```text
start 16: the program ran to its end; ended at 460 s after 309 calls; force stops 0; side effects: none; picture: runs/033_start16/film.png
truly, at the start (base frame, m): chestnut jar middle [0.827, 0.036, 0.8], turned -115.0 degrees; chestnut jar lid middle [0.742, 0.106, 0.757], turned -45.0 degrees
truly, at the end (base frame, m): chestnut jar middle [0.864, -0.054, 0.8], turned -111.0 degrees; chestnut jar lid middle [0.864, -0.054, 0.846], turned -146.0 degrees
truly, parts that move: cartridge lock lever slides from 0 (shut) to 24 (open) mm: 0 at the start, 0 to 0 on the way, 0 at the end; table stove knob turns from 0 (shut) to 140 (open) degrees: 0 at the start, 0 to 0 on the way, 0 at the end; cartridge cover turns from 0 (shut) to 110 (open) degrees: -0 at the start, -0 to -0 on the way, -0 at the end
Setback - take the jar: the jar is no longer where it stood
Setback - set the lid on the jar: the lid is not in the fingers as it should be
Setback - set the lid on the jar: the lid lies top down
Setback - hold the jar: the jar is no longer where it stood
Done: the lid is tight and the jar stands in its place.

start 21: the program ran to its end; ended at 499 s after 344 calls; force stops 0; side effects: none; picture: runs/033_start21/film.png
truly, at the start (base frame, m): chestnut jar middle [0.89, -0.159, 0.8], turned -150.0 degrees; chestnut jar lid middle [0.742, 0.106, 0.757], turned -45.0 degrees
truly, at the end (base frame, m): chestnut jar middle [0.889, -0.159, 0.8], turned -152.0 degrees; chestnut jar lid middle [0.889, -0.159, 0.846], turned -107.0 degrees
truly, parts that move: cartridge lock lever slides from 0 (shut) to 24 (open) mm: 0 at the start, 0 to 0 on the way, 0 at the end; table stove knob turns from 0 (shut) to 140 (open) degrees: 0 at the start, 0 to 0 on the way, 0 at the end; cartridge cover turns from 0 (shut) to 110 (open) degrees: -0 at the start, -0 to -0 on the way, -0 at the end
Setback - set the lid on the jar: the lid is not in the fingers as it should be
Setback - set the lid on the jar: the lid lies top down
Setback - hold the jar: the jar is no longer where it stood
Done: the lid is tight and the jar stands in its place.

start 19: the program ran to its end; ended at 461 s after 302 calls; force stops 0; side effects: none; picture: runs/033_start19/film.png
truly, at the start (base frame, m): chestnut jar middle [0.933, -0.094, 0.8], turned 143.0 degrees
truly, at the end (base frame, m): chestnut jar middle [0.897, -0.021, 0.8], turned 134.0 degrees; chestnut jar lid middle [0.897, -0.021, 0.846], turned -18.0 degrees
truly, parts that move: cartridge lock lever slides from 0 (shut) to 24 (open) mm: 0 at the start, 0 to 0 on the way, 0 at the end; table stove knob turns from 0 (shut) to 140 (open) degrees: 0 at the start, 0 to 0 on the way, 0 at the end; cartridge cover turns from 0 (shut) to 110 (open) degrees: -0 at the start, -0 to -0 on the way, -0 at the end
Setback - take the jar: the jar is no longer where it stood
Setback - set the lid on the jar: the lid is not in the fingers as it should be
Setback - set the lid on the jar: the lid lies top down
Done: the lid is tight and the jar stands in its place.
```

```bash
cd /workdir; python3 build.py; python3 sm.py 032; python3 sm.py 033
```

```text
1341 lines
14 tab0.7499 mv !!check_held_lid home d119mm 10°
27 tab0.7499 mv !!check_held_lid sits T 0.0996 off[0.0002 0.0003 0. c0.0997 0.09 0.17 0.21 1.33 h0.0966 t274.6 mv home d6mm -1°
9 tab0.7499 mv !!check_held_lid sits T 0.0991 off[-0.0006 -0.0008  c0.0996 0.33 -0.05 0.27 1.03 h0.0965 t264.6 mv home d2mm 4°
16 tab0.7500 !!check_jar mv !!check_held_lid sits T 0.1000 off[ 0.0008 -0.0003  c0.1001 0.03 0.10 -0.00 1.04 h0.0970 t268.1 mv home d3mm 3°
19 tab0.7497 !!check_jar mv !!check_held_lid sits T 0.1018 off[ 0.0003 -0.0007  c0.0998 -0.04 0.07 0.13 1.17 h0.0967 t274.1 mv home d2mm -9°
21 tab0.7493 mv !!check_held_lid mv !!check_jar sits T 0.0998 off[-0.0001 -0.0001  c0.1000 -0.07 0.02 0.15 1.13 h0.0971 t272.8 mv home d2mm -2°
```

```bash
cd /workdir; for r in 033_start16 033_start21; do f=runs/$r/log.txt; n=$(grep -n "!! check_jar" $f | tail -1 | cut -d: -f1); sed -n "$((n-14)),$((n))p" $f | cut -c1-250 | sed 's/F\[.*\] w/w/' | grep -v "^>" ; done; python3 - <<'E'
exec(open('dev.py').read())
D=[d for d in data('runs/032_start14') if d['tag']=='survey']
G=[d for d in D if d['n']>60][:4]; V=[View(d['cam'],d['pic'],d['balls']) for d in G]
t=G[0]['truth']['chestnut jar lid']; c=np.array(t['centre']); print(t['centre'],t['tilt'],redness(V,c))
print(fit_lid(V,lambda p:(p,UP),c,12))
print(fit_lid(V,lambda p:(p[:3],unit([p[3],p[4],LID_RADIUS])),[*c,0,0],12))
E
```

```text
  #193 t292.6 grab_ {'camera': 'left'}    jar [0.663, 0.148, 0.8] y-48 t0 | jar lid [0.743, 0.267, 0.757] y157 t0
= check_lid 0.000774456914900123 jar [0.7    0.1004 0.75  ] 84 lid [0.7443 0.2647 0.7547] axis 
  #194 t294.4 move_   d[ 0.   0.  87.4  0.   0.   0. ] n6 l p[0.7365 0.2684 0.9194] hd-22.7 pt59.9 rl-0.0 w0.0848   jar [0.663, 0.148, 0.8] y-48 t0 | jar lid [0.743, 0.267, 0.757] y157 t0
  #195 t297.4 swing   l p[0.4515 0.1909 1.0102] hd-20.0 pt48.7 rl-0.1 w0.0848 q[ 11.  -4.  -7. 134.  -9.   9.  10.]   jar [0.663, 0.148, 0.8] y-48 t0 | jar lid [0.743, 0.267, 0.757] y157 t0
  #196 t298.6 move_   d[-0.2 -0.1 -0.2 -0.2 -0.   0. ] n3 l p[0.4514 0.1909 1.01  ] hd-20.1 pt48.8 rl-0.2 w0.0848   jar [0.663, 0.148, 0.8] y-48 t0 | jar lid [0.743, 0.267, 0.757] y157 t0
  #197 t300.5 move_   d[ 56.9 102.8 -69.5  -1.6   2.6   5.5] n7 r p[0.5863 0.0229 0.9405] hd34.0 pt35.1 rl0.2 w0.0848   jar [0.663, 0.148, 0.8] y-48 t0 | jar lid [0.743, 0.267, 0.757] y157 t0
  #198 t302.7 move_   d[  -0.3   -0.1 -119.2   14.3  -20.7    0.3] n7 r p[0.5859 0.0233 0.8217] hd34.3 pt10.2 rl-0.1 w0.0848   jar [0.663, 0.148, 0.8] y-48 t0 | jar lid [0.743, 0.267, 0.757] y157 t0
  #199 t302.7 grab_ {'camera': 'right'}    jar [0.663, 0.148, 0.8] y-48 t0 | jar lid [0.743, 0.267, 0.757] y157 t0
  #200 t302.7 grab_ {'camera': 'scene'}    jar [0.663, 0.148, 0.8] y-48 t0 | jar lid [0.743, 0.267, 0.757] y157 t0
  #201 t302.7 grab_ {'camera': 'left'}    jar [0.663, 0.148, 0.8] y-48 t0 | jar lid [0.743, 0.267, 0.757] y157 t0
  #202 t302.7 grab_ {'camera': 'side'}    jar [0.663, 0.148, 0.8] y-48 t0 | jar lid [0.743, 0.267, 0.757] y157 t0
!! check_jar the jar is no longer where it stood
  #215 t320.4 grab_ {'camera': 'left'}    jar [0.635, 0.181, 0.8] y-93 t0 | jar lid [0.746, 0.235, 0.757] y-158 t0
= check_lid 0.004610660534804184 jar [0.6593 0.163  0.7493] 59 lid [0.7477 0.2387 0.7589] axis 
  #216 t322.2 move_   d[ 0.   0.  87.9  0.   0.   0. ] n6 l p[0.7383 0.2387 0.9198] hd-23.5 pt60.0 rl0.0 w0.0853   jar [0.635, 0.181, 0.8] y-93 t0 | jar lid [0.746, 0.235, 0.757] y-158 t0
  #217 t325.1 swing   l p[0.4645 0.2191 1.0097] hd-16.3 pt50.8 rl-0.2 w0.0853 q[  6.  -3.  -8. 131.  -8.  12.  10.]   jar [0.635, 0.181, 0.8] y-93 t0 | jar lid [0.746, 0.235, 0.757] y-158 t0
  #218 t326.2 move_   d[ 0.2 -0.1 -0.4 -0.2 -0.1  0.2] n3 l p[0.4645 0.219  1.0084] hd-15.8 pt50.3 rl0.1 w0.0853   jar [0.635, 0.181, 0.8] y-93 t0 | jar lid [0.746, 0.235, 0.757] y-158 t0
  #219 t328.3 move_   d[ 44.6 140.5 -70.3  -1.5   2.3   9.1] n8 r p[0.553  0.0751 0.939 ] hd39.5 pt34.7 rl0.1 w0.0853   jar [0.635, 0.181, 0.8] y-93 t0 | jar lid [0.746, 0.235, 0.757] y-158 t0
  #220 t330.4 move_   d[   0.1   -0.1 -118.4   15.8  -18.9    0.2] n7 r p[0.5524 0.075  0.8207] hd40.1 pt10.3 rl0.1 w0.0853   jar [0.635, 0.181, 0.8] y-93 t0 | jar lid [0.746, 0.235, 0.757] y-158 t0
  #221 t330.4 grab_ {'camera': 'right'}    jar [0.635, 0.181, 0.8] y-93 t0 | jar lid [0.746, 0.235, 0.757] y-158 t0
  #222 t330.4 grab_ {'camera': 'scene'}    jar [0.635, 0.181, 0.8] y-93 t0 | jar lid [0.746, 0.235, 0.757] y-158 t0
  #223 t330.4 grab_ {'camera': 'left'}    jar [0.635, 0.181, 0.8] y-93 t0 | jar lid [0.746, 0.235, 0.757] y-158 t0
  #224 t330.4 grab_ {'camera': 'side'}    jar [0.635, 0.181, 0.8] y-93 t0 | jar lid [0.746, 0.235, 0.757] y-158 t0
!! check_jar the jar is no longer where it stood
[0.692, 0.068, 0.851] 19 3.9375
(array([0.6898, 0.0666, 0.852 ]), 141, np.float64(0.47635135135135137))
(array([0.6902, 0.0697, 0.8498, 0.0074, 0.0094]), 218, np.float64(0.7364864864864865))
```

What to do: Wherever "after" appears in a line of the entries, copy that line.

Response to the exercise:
start 16: the program ran to its end; ended at 460 s after 309 calls; force stops 0; side effects: none; picture: runs/033_start16/film.png
start 21: the program ran to its end; ended at 499 s after 344 calls; force stops 0; side effects: none; picture: runs/033_start21/film.png
start 19: the program ran to its end; ended at 461 s after 302 calls; force stops 0; side effects: none; picture: runs/033_start19/film.png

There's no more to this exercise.